Наодеколонившись, прапорщик отправился к начальнику гарнизона. В приёмной уже все были в сборе.

– Опаздываешь, как всегда, Женька! – по-свойски кинул ему начальник караульной команды поручик Иванов.

– Вот именно, прапорщик! Поэтому я и оставляю начальником гарнизона, несмотря на многочисленные нарушения дисциплины, и исполняющим обязанности, в том числе и по старшинству, поручика Иванова. Так что прошу любить и жаловать! – парировал теперь уже бывший начальник гарнизона Алапаевска подполковник Парфёнов.
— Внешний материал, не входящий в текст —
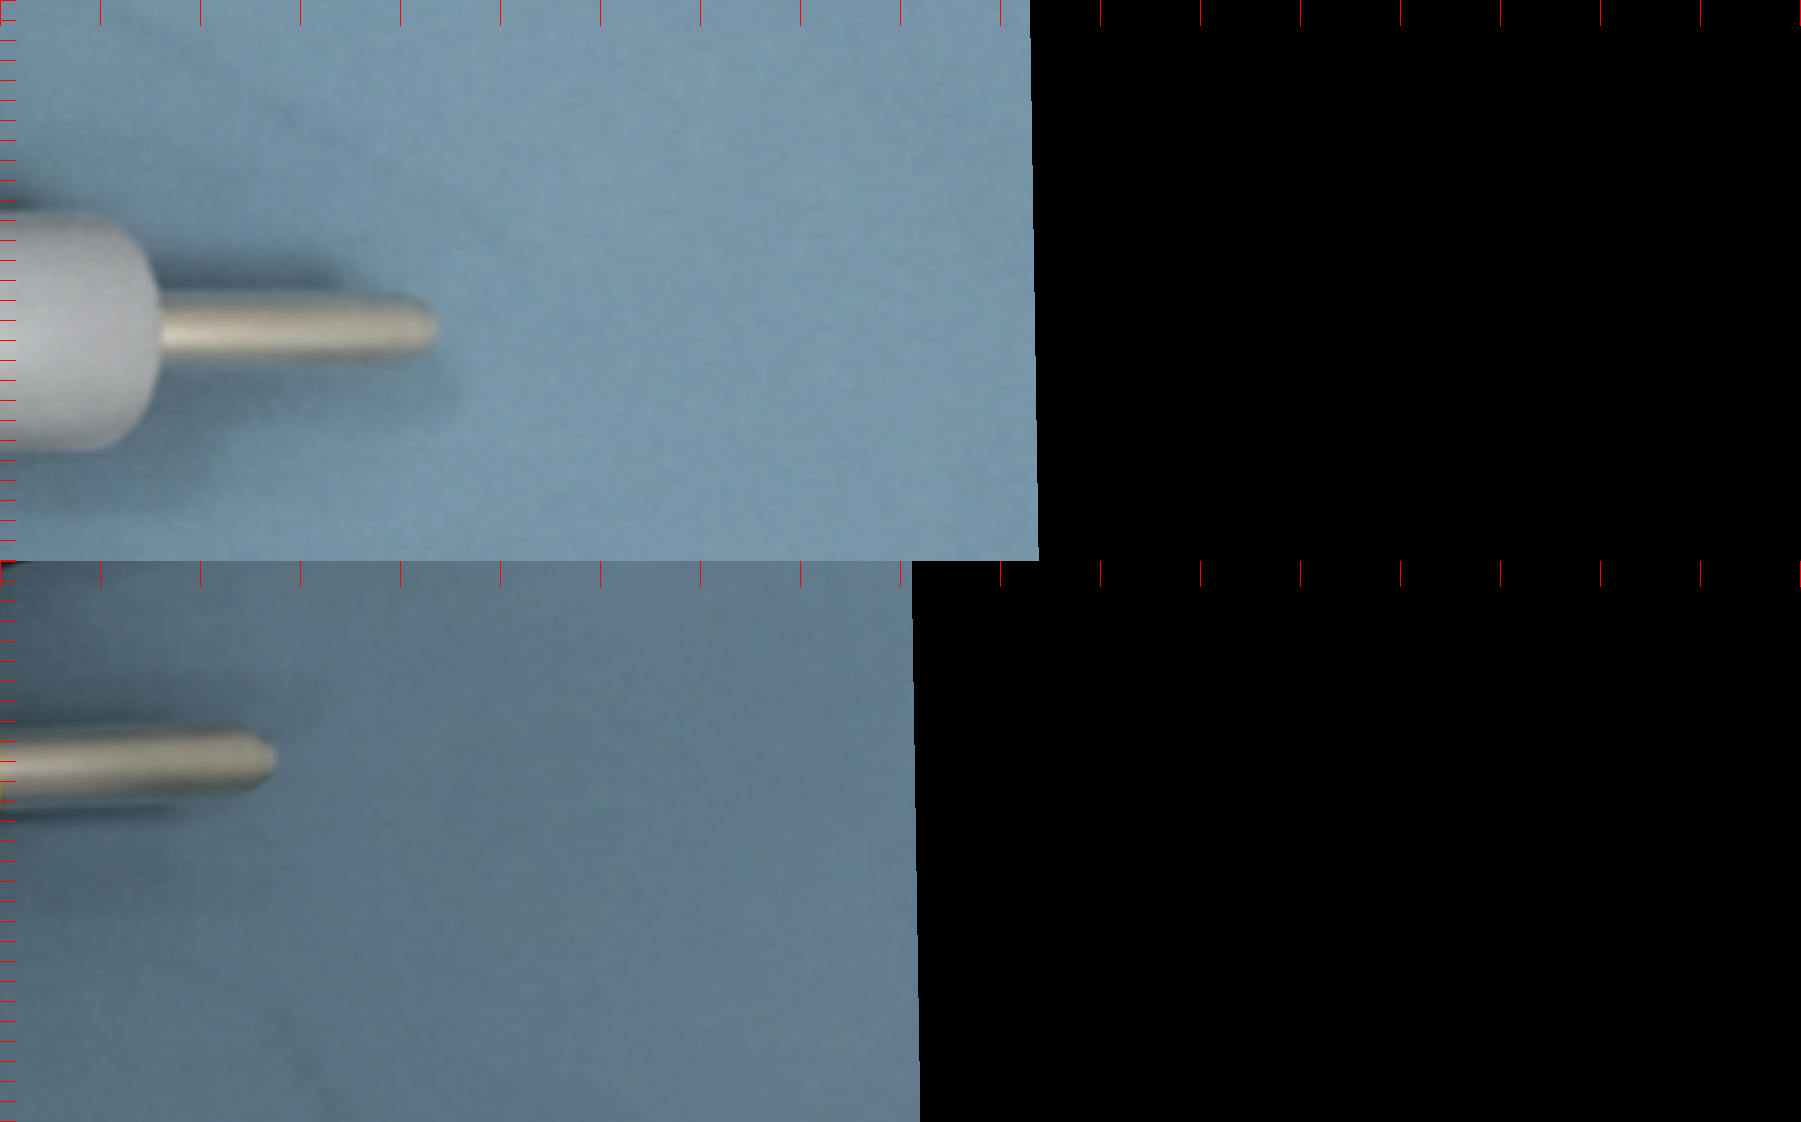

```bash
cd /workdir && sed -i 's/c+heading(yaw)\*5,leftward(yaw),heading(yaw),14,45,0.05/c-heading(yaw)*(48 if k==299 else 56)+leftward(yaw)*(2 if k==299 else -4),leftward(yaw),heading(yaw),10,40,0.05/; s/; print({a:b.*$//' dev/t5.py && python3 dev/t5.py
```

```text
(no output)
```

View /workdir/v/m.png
И, указав на сидевшего в штатском, обратился к Таланкину:

– Познакомьтесь, это следователь и новый начальник милиции третьего района коллежский асессор Братухин. Вот он и будет вести все следственные дела, и вам, прапорщик, не придётся, как Обухову, слишком много брать на себя!

Последние слова он проговорил нарочито медленно, словно растягивая гласные.

– Перед своим выступлением на фронт я для очистки местных лесов отправил туда две роты своего батальона, чтоб покончить с этой бандой дезертиров, которая последнее время так докучает. Всё, господа офицеры, завтра ранним утром мы выступаем! Счастливо оставаться.

В это же самое время, когда Владимир Александрович Парфёнов проводил своё последнее офицерское собрание Алапаевского гарнизона, на станции Ельничная выгружались отправленные для прочёсывания леса две роты его учебного батальона. Георгиевский кавалер Первой мировой войны капитан Фёдоров, командовавший этим отрядом, сходу бросил бойцов в лес. А привезшему их машинисту приказал под вечер снова прибыть на это же место, чтобы их забрать, Военные подразделения, охватив территорию, которую ещё недели три назад указали осведомители поручика Обухова, углубились в тайгу. Из самого села были взяты несколько местных жителей в качестве проводников к лагерю. Но когда солдаты вышли к поляне, где должны были находиться бандиты, то им предстала картина брошенного лагеря с разрушенными землянками и старыми костровищами, уже слегка запорошенными снегом. Тогда капитан, разделив одну из рот повзводно, отправил ее подразделения в разные стороны. Один взвод с пулемётом двинулся по следам ушедших партизан. Сам же капитан с одним из взводов и двумя офицерами, Проскуряковым и Талалайкиным, остался в брошенном лагере.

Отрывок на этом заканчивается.